4.12. Cardiac cell disassembly and quantification

Postinjection hearts were enzymatically disassembled into single‐cell suspension and subjected to flow cytometry for fluorescence‐based cell count. For neonates, postop pups at 2 and 48 hpi were heparinized and anesthetized on ice. Anesthesia was maintained by hypothermia in a petri dish filled with ice during the surgical procedure. Perfusion and digestion were performed following a modified protocol as previously described.68 Briefly, the heart was digested (Collagenase II, 460 U/mL) by continuous perfusion through the LV apex with the aortic arch clamped (5 minutes at 1 mL/minute). The digested tissue was then triturated and transferred into a 15‐mL conical tube for subsequent digestion for 15 to 30 minutes in a 37°C water bath with agitation. All cell suspensions were filtered through a 75‐μm cell strainer to exclude cardiomyocytes and tissue debris. The flow‐through was pelleted by centrifugation at 350g for 10 minutes. Cell pellets were then resuspended in 500 μL PBS/0.5% BSA and subjected to flow cytometry count.
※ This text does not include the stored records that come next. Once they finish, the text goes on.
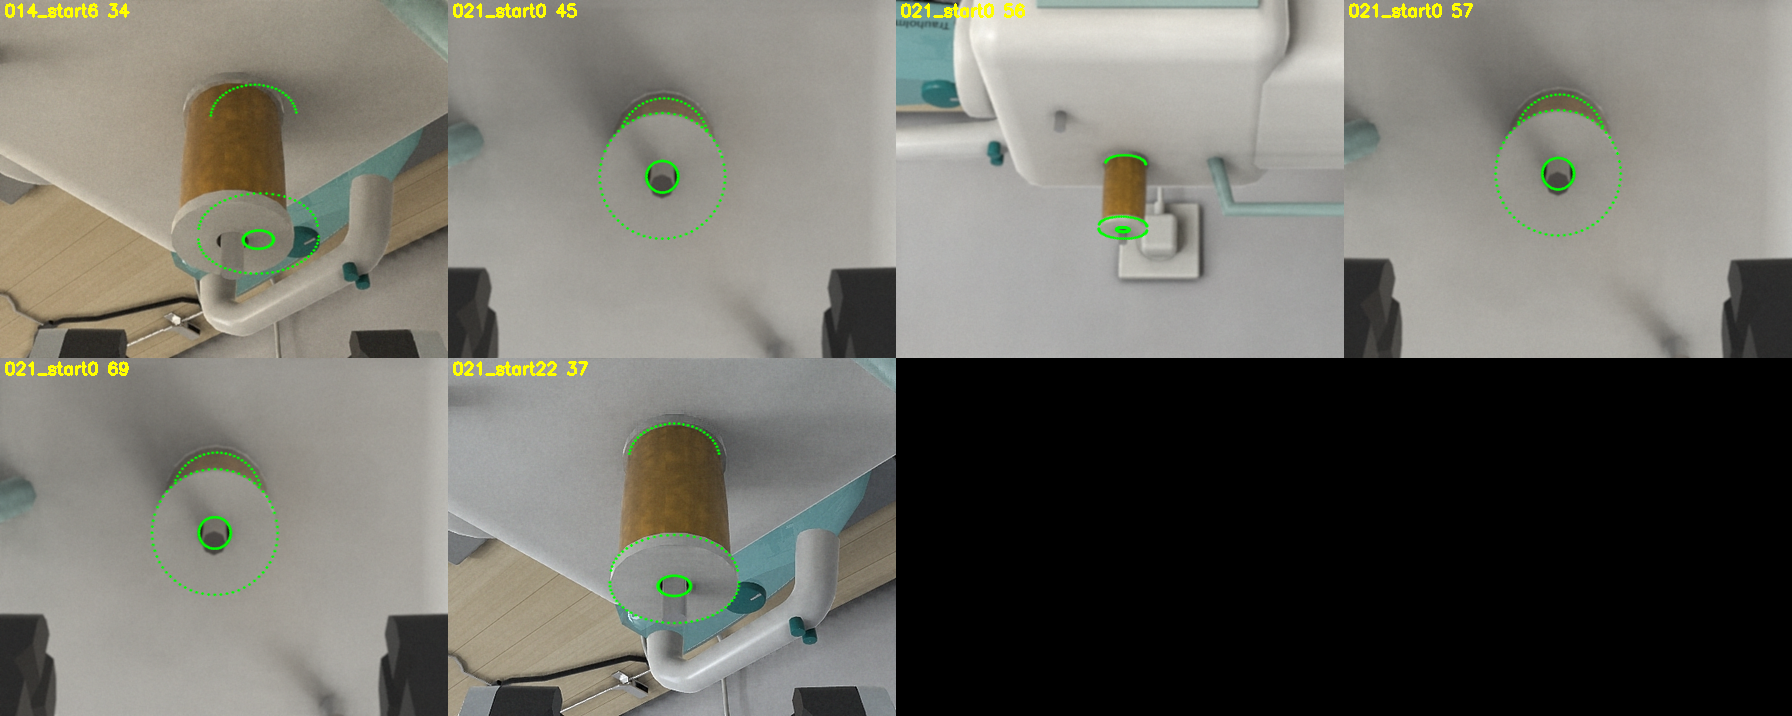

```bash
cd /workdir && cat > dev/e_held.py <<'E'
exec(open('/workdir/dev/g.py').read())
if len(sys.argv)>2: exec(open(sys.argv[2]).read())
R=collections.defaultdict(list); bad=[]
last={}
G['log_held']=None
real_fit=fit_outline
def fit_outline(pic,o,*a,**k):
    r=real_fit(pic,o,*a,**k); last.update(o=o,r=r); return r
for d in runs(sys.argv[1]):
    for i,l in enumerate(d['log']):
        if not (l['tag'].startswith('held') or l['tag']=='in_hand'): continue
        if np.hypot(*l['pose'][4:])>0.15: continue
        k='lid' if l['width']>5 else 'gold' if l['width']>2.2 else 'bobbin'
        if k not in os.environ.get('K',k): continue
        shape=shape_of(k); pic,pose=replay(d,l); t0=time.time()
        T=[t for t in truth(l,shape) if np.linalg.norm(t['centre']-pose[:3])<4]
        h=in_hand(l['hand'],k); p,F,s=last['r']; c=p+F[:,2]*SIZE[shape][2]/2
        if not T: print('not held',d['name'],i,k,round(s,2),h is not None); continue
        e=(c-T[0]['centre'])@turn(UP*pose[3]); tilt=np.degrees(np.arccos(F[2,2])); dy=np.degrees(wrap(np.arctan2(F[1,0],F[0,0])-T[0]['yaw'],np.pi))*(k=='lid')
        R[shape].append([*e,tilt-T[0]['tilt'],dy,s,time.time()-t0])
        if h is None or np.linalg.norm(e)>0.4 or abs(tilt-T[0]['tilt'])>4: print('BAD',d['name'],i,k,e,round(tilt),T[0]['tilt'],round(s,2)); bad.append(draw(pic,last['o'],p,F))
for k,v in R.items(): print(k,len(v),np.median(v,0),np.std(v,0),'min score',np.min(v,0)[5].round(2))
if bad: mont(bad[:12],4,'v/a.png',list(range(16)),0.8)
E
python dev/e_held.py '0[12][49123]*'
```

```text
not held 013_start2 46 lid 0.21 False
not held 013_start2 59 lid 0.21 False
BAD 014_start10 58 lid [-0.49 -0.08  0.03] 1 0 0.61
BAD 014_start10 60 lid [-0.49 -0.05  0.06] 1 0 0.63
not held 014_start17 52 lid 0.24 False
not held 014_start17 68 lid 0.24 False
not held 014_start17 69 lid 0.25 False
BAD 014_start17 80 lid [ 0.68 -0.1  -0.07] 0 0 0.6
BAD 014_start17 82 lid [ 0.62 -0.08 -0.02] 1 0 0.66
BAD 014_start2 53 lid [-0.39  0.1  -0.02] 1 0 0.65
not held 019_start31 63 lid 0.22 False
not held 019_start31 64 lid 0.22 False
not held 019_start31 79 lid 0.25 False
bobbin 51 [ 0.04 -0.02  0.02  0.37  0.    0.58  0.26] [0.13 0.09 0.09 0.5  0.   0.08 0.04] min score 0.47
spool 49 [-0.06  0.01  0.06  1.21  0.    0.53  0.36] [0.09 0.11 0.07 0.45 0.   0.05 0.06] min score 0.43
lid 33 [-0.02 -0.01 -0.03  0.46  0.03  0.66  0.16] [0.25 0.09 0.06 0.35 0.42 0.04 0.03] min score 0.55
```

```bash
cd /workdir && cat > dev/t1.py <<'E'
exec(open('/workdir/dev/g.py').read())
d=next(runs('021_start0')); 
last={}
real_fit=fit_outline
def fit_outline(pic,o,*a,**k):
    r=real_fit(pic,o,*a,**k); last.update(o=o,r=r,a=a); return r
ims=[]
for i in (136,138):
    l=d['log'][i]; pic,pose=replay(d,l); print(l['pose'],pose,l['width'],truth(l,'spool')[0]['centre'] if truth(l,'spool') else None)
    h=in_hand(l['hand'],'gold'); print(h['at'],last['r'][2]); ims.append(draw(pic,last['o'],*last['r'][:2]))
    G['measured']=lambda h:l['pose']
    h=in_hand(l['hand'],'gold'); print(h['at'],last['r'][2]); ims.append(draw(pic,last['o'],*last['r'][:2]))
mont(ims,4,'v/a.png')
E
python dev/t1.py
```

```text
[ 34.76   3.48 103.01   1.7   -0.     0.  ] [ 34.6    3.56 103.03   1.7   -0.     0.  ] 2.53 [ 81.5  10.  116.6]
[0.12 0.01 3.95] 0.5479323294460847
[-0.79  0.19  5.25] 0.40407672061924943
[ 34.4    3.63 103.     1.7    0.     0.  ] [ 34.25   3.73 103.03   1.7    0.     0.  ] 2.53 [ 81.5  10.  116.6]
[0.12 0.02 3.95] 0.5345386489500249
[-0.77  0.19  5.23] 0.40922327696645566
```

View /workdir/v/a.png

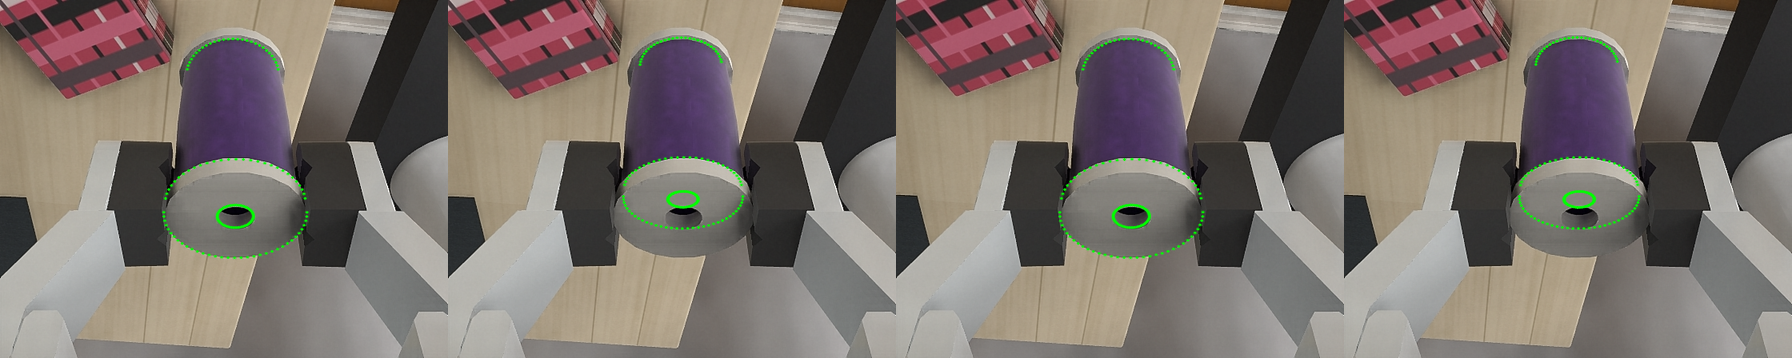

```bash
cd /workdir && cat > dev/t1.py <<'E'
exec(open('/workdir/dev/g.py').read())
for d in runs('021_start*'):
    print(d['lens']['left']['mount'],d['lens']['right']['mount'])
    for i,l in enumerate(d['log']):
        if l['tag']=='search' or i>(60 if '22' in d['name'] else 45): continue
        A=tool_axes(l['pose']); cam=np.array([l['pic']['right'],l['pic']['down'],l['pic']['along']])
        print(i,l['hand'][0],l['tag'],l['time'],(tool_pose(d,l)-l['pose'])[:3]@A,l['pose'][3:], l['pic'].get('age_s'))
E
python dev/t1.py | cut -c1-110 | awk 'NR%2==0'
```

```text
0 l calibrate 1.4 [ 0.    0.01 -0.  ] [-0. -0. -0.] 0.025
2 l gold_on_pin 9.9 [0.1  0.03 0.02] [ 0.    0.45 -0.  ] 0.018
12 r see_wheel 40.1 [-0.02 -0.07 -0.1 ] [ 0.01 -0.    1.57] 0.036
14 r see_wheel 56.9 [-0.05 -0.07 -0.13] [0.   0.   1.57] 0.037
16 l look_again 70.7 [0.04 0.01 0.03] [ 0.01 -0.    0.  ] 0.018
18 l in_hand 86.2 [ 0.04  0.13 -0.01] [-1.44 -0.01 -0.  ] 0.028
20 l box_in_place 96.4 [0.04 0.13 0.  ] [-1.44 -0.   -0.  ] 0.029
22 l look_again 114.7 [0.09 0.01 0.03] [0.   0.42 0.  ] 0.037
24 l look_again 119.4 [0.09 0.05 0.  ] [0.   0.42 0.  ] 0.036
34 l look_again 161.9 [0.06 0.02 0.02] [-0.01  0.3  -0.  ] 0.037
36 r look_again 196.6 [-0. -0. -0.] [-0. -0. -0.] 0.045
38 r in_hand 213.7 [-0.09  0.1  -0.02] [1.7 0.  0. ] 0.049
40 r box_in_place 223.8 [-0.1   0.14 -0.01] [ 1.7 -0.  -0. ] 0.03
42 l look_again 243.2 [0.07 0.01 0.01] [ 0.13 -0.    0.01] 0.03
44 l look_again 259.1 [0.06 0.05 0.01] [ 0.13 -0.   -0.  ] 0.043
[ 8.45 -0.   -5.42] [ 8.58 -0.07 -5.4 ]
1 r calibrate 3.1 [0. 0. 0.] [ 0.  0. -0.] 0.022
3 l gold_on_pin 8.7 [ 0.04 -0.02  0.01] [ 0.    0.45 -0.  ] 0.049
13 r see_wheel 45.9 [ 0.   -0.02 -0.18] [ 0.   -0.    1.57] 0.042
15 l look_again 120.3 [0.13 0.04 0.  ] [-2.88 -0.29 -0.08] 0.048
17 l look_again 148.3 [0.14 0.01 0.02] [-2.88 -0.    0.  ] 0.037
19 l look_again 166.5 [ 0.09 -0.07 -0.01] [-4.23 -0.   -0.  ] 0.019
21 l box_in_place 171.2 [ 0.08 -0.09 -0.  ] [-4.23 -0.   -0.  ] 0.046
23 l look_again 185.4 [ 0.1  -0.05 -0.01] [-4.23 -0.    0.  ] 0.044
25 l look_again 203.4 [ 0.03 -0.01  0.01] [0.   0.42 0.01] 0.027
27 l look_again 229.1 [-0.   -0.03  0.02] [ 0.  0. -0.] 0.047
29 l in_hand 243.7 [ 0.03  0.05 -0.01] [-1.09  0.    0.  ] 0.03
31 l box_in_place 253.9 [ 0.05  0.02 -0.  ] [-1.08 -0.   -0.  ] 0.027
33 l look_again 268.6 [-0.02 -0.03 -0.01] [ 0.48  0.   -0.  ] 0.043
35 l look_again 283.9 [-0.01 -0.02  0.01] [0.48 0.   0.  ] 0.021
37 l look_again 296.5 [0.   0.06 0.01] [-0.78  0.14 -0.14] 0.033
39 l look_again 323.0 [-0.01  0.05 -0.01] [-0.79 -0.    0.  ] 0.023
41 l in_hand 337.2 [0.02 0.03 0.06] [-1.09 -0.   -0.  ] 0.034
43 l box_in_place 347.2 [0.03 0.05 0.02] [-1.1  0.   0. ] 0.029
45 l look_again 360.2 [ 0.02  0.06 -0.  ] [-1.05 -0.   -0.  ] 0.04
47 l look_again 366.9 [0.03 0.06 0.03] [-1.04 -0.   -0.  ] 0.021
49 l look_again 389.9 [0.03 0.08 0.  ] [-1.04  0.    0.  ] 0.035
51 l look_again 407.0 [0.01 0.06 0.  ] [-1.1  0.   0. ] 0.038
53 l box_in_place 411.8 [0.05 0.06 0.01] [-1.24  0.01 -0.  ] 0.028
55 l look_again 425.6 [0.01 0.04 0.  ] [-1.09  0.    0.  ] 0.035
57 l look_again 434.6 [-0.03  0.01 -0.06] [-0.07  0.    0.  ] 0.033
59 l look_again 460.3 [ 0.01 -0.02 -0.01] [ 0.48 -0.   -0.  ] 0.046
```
For quantitative analysis from adult heart injection, cardiomyocytes must be removed due to their rod‐shape and large cell size exceeding the capacity of the flow cytometer. Only the non‐myocyte population was used for cell count. Non‐myocytes were obtained from post‐myocardial infarction hearts at 48 hpi. As described in the cCIC isolation method, postop hearts were enzymatically digested (Collagenase II, 460 U/mL) on a Langendorff apparatus (12‐18 minutes at 1 mL/minute), triturated, and filtered through a 100‐μm cell strainer to remove undigested debris. The supernatant was then sequentially filtered through 40‐ and 30‐μm cell strainers. The flow‐through containing all non‐myocytes was pelleted by centrifugation at 350g for 10 minutes. Cell pellets were then resuspended in 1 mL PBS/0.5% BSA and subjected to flow cytometry count.

4.13. Flow cytometry

Single‐cell resuspension was analyzed using a BD FACSCanto instrument. Cells digested from sham (uninjected) hearts were used to exclude autofluorescence disturbance, and cultured cCICs expressing mCherry fluorescence were used as positive gating to establish fluorescence levels. All cells from neonatal hearts were analyzed. A recorded volume of 100 to 200 μL cell suspension from adult interstitial cells was analyzed, and the whole heart cell count was calculated based on volumetric ratio relative to 1 mL initial cell suspension. Flow cytometry data were analyzed by FlowJo software (BD Biosciences).

4.14. Echocardiography

Echocardiography was performed using the Vevo2100 (Visual Sonics) system from LV parasternal long and short axes at a heart rate range of 500‐550 beats/minute. EF and FS were determined by offline analysis. Age‐matching unoperated mice were used as baseline controls.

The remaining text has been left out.